In questo periodo conosco gente che amo: Eugenio, Paolo e Giuliano.
Giuliano è un uomo burbero, con le sopracciglia folte: quando entra in stanza io penso “ma chi cazzo mi hanno mandato”. Dopo due ore è amore: lui mi racconta dei suoi 50 anni passati alla dogana di Campogalliano, con i russi che gli portavano le sigarette strane e la vodka buona, mi racconta della guerra, di sua sorella piccola che lui deve proteggere dai tedeschi, delle corse nei campi, delle sue malattie. Io gli racconto della mia famiglia meridionale, dei miei sette fratelli, del chiasso di casa mia, delle ricette. A volte non ci raccontiamo nulla ma è come se lo facessimo.
Siccome io mangio come un bue, mi portano il cibo dal self Service dell’ospedale: lo divido con Giuliano e lui mangia con appetito. Sua moglie Pia mi regala un grosso pezzo di parmigiano reggiano e una boccetta di aceto balsamico di quello buono. Poi arriva il vero regalo: Giuliano è un pittore di miniature e me ne regala quattro, bellissime, perfette, con colori caldi, quadri che portano alla introspezione perché c’è tanta solitudine dentro. Scrivo di Giuliano e mi commuovo.

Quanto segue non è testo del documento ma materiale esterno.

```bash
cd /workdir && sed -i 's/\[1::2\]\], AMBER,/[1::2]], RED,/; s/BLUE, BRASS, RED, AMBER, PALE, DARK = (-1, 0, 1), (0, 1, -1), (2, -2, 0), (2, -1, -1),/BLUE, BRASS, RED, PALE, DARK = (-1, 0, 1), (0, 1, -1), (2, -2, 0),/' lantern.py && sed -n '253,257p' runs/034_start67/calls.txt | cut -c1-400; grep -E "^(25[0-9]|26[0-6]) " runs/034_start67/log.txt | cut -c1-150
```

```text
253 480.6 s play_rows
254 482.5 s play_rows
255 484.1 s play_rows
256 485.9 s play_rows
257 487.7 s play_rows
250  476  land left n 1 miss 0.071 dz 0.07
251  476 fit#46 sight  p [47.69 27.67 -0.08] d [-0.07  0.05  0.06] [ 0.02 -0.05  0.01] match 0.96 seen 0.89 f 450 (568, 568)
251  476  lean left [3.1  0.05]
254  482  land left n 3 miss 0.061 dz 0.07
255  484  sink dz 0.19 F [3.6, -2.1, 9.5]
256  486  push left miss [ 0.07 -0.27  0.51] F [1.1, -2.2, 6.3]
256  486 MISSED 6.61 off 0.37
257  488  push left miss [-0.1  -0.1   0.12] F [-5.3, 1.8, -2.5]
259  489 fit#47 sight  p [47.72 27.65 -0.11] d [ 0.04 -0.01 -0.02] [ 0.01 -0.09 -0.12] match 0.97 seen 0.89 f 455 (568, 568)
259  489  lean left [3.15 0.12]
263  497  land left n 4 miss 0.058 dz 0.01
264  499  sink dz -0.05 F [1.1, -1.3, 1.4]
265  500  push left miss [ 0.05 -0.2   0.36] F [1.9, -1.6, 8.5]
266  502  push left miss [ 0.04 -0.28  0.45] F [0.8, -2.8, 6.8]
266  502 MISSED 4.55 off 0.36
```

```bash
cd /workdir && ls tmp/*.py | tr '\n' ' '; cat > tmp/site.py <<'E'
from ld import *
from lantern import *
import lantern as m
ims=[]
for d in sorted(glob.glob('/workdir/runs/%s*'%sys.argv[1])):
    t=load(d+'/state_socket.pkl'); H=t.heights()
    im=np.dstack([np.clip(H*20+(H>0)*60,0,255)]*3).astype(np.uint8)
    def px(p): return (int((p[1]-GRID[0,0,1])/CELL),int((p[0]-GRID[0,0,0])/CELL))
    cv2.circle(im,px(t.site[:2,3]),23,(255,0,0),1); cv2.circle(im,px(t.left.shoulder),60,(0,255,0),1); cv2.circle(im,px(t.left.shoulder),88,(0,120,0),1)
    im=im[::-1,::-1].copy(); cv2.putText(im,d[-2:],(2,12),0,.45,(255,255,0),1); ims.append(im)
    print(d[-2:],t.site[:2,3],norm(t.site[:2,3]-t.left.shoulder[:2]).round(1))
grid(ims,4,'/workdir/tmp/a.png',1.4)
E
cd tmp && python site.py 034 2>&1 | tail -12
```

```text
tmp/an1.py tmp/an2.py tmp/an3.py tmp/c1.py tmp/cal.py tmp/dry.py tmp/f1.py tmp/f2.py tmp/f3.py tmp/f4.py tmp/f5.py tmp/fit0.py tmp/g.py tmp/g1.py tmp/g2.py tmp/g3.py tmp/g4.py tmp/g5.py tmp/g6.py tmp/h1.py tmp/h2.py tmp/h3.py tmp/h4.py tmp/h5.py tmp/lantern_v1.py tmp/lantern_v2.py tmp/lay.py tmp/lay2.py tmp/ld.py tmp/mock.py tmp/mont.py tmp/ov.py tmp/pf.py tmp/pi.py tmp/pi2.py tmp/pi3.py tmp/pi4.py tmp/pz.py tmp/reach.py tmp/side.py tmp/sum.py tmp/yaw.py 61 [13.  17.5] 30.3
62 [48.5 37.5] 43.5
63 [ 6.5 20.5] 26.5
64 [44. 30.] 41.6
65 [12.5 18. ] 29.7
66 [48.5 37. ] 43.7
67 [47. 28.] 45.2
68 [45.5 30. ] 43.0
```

È quasi la fine della chemio e mi devono operare al polmone sinistro perché c’è una massa che non va via. Giuliano mi saluta e mi dice “io me ne vado e tu guarirai”: è vero.
Torno a trovarlo dopo 15 giorni e lo trovo quasi incosciente a causa di un ictus: mi guarda e non so se mi riconosce. Esco incazzato dalla stanza. Non è possibile.
Il dottor Morandi è il chirurgo toracico, un padre, buono e caldo come tanti emiliani.
Anche dell’operazione non ho tanto piacere a parlare: è stata molto dolorosa e ci ho messo un mese a rimettermi in piedi. Comunque, mi asportano una parte del lobo superiore sinistro e guarisco.
Il mio percorso dura circa 6 mesi e ne esco vincitore: sono felicissimo, ma sono ferito nel corpo e nell’anima. Tante cose le ho rimosse, tante altre le avrei volute cancellare ma non vanno via.
Scrivere la mia storia mi ha portato indietro nel tempo, ha risvegliato ricordi sbiaditi, ha fatto uscire lacrime sepolte. Non è stato facile. Volutamente non ho descritto tante cose perché i destinatari della storia possono essere ragazzi che stanno affrontando il cancro e potrei portarli su strade sbagliate, ma sono qui a disposizione per ogni curiosità. Nel frattempo la vita è ripresa ed è bellissima.